Gut planen, entspannt ankommen Fahrradmitnahme im Zug: Tipps für eine reibungslose Fahrt

Berlin · Der Frühling lockt vermehrt Radfahrer auf die Straßen. Wer längere Strecken zurücklegt, setzt dabei oft auf eine Kombination aus Rad und Bahn. Das sollten sie bei der Fahrradmitnahme im Zug beachten.

Um ein reibungsloses und schnelles Ein- und Aussteigen zu gewährleisten, sollten sich Fahrgäste mit Fahrrädern auf mehrere Fahrradabteile auf dem Bahnsteig verteilen.

Um ein reibungsloses und schnelles Ein- und Aussteigen zu gewährleisten, sollten sich Fahrgäste mit Fahrrädern auf mehrere Fahrradabteile auf dem Bahnsteig verteilen.

Foto: Bernd Diekjobst/dpa-tmn/dpa

Fahrradliebhaber aufgepasst: Wenn Sie Ihr Rad gerne mit dem Zug mitnehmen und neue Orte entdecken wollen, gibt es ein paar Dinge zu beachten. Bevor es losgeht, checken Sie einmal, ob das Fahrrad den Zug-Regeln entspricht. Normalerweise nehmen die meisten Bahnen einsitzige und zweirädrige Räder sowie Pedelecs mit. Für Tandems, Liegeräder oder Dreiräder könnten aber spezielle Regeln gelten. Informieren Sie sich besser vorab, um am Bahnhof keine bösen Überraschungen zu erleben.

Planung und Reservierung

Die Verfügbarkeit von Fahrradstellplätzen in den Zügen variiert laut pressedienst-fahrrad je nach Strecke und Tageszeit. Vor allem in stark ausgelasteten Zügen und zu Stoßzeiten ist es ratsam, rechtzeitig Fahrradplätze zu reservieren. In Fernverkehrszügen ist die Reservierung oft verpflichtend und sollte so früh wie möglich vorgenommen werden.
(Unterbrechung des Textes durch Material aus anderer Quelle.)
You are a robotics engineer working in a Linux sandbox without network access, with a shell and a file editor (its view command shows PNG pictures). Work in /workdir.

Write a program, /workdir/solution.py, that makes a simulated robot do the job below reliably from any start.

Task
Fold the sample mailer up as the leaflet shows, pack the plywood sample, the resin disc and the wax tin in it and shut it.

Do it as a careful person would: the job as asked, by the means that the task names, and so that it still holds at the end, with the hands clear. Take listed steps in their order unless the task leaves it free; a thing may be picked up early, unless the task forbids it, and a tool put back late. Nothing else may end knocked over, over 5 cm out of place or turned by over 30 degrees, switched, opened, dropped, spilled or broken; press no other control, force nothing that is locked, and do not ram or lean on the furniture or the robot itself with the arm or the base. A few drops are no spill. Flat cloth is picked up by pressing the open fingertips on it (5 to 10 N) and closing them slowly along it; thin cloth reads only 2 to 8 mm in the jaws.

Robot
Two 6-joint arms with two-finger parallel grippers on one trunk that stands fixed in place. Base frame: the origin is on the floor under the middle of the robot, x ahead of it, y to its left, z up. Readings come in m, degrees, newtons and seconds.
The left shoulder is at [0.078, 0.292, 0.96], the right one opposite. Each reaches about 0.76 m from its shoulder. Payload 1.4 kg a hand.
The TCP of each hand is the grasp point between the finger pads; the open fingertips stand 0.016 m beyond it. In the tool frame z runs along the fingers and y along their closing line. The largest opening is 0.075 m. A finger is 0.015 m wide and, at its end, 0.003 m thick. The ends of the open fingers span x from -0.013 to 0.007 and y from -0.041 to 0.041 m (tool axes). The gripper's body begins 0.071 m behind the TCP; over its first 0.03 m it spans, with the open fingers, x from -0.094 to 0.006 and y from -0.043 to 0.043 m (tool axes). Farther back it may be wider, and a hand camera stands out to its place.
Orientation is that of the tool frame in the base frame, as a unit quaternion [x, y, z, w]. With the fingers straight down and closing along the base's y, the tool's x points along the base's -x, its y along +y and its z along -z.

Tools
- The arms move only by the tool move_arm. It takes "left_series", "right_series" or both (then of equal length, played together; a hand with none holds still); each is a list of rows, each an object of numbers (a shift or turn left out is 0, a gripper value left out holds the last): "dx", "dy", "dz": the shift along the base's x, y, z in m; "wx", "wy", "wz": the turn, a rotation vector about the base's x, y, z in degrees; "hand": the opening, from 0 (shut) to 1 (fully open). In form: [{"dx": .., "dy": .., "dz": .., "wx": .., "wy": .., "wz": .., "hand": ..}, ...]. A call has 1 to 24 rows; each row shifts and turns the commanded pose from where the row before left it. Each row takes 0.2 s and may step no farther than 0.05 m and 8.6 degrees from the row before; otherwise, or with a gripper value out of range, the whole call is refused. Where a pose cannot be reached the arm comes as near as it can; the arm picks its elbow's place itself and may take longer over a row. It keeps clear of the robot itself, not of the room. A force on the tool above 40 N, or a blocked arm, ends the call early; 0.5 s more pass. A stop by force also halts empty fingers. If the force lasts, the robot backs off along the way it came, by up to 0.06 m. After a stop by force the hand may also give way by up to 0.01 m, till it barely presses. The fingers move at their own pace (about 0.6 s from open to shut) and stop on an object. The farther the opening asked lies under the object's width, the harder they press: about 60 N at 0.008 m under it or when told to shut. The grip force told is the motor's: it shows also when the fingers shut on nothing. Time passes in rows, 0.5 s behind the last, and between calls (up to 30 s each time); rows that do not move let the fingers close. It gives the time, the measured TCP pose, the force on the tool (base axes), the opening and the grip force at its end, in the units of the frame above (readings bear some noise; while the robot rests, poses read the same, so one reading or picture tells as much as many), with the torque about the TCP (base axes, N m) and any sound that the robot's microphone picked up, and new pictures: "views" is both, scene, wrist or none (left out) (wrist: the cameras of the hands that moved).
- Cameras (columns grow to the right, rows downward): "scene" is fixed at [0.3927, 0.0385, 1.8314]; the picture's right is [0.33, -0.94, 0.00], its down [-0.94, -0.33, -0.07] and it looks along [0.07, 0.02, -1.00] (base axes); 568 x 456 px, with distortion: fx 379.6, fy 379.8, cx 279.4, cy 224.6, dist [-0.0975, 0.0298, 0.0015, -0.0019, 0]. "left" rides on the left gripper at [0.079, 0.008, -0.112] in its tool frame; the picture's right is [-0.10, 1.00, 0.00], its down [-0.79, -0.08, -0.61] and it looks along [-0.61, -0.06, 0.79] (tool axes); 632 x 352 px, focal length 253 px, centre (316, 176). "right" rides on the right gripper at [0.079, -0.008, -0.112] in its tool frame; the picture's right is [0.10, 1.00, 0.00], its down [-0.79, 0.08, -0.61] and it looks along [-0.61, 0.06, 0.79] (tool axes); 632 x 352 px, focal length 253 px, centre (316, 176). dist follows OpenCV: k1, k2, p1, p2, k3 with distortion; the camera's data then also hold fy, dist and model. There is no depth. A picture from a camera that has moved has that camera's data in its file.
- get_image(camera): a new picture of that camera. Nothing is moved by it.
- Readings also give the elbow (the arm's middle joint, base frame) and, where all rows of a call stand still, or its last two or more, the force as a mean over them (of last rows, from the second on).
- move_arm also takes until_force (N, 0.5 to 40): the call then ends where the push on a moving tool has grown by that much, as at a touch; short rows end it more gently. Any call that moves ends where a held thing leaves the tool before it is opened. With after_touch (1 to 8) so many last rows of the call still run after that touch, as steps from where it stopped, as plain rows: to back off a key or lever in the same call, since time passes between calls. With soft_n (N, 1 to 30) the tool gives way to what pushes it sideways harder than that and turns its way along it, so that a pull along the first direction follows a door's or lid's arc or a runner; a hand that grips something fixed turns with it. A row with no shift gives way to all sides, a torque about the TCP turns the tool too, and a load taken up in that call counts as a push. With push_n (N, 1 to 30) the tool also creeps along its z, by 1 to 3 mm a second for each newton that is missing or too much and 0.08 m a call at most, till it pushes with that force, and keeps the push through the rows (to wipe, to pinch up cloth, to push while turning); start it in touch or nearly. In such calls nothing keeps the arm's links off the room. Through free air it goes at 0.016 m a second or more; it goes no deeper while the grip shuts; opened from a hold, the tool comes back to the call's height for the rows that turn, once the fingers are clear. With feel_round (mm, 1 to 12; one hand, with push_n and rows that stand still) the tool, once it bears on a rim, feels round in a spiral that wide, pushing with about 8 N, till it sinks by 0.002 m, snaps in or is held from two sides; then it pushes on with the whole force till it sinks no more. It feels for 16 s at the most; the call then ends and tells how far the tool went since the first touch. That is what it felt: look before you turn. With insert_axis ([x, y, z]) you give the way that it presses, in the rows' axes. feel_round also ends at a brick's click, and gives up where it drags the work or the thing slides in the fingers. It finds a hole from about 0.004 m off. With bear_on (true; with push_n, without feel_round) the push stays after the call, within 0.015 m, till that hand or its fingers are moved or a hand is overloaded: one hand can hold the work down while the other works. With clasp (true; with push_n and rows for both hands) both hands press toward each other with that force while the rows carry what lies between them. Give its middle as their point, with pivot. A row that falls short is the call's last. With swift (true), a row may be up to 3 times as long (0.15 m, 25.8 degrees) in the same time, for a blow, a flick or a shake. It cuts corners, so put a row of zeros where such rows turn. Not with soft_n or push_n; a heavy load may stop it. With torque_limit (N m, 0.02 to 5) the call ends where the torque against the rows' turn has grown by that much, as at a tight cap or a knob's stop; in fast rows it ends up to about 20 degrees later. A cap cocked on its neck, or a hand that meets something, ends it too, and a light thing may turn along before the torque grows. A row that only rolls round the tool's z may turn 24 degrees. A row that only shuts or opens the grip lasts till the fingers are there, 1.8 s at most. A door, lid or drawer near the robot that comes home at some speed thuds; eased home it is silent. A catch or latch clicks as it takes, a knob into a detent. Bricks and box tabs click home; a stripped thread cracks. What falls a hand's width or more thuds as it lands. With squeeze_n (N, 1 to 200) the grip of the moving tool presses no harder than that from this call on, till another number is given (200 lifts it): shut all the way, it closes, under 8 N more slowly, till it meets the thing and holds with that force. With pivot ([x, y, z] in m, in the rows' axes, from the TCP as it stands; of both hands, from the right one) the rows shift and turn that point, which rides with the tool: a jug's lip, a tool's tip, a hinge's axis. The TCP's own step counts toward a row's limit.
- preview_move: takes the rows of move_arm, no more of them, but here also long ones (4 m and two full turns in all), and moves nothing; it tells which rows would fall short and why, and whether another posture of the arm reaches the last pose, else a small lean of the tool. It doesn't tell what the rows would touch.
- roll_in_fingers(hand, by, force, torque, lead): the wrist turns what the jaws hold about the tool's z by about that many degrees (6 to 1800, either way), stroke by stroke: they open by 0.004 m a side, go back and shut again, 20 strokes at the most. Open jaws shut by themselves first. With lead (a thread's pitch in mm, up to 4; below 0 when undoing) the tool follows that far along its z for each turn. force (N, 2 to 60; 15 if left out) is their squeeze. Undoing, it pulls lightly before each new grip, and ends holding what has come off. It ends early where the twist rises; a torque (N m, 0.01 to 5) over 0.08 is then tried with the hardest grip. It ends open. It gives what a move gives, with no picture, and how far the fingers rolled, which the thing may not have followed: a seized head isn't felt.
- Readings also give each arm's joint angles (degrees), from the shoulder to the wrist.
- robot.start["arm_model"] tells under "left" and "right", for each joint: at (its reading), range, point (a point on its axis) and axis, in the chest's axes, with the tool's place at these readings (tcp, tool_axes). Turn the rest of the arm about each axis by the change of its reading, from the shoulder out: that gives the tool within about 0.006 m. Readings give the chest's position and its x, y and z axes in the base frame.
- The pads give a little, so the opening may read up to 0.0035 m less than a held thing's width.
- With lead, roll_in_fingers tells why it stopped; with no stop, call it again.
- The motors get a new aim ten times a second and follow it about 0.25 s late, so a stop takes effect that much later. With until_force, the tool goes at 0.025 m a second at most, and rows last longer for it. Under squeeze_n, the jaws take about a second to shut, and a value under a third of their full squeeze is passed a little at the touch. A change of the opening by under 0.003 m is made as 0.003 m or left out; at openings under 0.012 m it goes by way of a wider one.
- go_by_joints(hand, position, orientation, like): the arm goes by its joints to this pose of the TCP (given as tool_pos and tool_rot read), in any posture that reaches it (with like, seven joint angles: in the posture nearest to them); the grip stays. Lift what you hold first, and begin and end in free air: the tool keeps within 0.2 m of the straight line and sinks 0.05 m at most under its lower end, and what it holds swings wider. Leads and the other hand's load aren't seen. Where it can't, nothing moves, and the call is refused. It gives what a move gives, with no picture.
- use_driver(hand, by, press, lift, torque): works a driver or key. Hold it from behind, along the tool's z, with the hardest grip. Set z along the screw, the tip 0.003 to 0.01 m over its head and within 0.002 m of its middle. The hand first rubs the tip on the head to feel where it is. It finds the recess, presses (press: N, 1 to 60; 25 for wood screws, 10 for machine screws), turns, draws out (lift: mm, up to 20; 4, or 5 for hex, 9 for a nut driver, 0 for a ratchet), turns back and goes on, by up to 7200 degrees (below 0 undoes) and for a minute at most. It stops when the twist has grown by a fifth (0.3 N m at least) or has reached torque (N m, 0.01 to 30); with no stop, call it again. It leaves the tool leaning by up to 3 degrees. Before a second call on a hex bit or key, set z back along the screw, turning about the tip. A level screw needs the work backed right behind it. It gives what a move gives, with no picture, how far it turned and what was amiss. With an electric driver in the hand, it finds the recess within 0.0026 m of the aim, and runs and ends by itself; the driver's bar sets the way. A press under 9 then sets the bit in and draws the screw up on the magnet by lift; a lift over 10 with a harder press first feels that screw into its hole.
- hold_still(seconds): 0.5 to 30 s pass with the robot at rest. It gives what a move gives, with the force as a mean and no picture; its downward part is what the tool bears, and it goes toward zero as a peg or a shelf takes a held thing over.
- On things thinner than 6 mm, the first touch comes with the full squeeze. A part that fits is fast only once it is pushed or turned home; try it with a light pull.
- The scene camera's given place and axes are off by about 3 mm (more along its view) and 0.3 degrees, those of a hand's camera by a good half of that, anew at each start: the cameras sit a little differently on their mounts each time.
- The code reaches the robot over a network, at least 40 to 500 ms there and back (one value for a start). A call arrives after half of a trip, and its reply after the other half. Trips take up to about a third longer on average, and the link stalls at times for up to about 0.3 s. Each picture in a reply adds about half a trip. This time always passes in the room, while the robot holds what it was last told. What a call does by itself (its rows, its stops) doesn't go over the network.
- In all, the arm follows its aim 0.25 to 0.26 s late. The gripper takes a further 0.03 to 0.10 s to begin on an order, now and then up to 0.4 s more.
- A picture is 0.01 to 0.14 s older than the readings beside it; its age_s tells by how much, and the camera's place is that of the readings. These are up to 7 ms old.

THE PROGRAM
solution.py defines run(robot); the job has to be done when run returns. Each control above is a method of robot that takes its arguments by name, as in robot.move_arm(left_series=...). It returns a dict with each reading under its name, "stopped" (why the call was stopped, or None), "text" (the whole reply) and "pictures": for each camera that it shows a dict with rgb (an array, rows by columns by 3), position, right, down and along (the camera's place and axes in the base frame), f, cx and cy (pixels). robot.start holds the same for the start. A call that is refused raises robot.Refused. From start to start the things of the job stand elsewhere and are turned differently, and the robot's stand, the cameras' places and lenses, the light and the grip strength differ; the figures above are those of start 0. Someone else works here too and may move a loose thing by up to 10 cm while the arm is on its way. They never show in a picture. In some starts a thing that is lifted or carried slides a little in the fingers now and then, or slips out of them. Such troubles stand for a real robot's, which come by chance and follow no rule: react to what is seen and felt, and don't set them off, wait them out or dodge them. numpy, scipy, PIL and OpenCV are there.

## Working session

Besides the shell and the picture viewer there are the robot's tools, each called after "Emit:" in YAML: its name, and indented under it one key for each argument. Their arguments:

Verhalten am Bahnsteig und im Zug

Auf dem Bahnsteig ist Rücksichtnahme und Koordination gefragt, um ein reibungsloses Ein- und Aussteigen zu gewährleisten. Zugreisende mit Fahrrädern sollten sich nach Möglichkeit auf mehrere Fahrradabteile verteilen und sich mit anderen Fahrgästen absprechen, so der pressedienst-fahrrad.

Sicherheit und Ordnung

Die sichere Befestigung des Fahrrads im Zug ist wichtig, um Unfälle oder Schäden zu vermeiden. Fahrräder sollten ordnungsgemäß in den dafür vorgesehenen Fahrradständern oder -haltern untergebracht und festgeschnallt werden, damit sie während der Fahrt nicht umfallen oder verrutschen können.

Wichtig ist laut pressedienst-fahrrad, dass die Fahrräder so platziert werden, dass sie andere Fahrgäste nicht behindern und keine Flucht- oder Rettungswege versperren. Lose Gegenstände sollten entfernt werden, um Verletzungen oder Schäden zu vermeiden.

Wer ein elektrisches Fahrrad besitzt, sollte darauf achten, dass besondere Vorschriften und Regelungen für dessen Beförderung in Zügen gelten. Wichtig ist vor allem der Umgang mit dem Akku: Er muss während der Fahrt am Fahrrad bleiben und darf in dieser Zeit nicht aufgeladen werden, so der pressedienst-fahrrad. Auch die Mitnahme eines Ersatzakkus im Zug ist verboten, da dieser als Gefahrgut eingestuft wird.